Another local review, the Mercury News said “the vampire musical showed few signs of life” and “lacks teeth”, before concluding, “Unless its creators can find a way to infuse more intensity, Lestat may be dead on arrival on Broadway in the spring.” The Contra CostaTimes, meanwhile, declared, “When dealing with vampires, it’s usually best to keep your neck covered and your garlic handy. Lestat proves the exception to the rule. The greatest danger…. is death by boredom.”

Of course, out-of-town try-outs are precisely the sort of place to hear such comments, and re-tool the show, if necessary, for Broadway.
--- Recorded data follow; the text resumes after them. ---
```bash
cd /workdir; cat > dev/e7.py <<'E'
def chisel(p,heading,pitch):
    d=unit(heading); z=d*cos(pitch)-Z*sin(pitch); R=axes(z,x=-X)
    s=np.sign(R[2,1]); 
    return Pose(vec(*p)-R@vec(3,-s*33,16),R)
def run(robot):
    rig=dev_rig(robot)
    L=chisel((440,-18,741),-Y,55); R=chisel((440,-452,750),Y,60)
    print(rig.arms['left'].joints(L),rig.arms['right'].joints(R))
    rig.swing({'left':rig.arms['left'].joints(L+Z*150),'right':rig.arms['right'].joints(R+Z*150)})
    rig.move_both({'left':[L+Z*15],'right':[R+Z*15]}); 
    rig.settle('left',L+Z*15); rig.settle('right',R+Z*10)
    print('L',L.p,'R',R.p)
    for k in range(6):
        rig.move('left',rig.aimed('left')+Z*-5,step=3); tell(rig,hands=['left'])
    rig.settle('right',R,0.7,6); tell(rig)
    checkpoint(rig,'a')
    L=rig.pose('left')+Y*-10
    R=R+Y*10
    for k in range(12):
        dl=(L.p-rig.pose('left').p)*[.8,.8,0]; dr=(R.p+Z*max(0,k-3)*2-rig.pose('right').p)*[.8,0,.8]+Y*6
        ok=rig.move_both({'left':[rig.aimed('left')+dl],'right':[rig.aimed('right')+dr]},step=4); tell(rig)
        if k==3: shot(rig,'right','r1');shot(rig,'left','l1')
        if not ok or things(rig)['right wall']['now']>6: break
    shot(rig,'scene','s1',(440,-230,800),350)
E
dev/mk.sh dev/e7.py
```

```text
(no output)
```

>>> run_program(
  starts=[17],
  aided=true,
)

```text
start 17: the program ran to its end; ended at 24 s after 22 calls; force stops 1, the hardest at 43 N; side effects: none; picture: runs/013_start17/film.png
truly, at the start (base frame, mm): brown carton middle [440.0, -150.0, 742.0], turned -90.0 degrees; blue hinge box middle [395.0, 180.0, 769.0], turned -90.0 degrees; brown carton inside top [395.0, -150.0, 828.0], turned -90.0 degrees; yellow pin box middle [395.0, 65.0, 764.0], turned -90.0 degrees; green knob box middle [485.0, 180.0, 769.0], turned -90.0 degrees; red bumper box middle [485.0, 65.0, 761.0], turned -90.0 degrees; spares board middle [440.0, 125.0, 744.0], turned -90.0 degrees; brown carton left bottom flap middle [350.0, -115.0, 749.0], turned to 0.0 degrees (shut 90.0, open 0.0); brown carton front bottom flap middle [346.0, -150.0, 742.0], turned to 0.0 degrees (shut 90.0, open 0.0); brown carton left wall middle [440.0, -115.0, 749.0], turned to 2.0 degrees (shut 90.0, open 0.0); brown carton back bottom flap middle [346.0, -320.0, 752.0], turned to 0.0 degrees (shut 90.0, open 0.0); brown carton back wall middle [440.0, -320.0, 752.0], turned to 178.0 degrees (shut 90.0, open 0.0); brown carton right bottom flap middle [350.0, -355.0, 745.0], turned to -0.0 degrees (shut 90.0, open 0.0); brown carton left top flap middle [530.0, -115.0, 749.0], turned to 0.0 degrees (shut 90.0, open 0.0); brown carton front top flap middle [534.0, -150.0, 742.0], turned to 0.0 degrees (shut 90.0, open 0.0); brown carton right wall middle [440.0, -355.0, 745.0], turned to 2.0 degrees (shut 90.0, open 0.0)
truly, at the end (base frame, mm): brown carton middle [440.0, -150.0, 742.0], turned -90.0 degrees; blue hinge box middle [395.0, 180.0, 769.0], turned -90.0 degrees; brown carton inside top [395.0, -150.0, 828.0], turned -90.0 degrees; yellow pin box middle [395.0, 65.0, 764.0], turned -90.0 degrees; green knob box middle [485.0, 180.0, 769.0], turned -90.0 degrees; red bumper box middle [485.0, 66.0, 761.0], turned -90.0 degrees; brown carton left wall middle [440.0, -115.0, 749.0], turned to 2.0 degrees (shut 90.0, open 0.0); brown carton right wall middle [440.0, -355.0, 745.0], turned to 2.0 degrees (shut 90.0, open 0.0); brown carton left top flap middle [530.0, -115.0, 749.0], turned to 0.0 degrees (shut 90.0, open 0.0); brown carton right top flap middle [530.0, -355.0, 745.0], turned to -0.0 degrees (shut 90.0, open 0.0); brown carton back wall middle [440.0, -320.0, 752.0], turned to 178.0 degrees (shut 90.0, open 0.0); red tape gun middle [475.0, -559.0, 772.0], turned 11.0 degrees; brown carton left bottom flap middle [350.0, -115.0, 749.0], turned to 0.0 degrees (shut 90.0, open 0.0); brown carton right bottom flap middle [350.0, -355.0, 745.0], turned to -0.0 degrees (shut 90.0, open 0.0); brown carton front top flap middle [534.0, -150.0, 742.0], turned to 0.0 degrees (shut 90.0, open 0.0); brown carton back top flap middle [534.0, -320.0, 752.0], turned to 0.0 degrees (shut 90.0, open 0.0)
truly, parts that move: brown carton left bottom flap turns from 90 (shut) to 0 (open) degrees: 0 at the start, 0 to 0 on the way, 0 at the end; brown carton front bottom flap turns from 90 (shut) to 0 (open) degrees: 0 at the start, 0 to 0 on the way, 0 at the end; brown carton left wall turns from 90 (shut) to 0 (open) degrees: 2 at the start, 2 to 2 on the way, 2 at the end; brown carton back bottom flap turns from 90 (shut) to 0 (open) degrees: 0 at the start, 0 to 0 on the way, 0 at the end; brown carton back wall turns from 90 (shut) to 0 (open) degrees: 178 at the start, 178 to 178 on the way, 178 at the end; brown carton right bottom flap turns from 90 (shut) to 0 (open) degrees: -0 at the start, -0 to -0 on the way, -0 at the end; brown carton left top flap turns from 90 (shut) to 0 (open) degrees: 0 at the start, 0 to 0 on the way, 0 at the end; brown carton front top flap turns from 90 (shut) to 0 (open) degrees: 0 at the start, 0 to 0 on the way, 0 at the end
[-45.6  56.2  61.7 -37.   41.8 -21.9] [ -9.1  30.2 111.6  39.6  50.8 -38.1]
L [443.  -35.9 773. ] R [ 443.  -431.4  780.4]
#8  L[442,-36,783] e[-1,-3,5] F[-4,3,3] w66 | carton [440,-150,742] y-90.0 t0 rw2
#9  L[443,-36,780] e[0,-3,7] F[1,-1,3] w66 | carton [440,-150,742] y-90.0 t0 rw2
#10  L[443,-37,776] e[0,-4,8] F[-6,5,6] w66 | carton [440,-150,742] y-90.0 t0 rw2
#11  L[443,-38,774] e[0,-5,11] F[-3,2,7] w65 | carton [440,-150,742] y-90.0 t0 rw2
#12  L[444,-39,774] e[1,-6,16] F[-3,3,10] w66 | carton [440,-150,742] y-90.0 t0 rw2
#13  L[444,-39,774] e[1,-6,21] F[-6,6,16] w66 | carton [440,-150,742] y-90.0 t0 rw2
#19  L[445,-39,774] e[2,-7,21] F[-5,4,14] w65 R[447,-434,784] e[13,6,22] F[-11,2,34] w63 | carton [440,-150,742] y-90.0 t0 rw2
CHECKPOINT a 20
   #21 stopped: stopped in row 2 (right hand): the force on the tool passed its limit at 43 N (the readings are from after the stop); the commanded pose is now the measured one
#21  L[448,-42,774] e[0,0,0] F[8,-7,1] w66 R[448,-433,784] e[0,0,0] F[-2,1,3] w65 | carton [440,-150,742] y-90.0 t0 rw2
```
Elton John’s own Aida was completely overhauled after a critical mauling in Atlanta, with its then-creative team – including Lestat’s current director Robert Jess Roth, entirely replaced for Broadway.

But Broadway may be particularly nervous of vampire-themed shows after the fast failures there of Dance of the Vampires (that took Michael Crawford back to Broadway for the first time since The Phantom of the Opera but quickly expired; as Broadway columnist Michael Riedel called it yesterday in his New York Post column, it was “a campy fiasco that cost its investors $12 million and Michael Crawford his Broadway career”) and Dracula (“a $10 million bore that drove the final nail in composer Frank Wildhorn’s Broadway coffin”, according to Riedel).

And whether Elton John is (a) available for the kind of re-writes that might be necessary, and (b) would want to run the risk of a Broadway failure at this stage of his new theatre career that has made him one of the most successful of all contemporary writers of musicals is another question. Watch this space.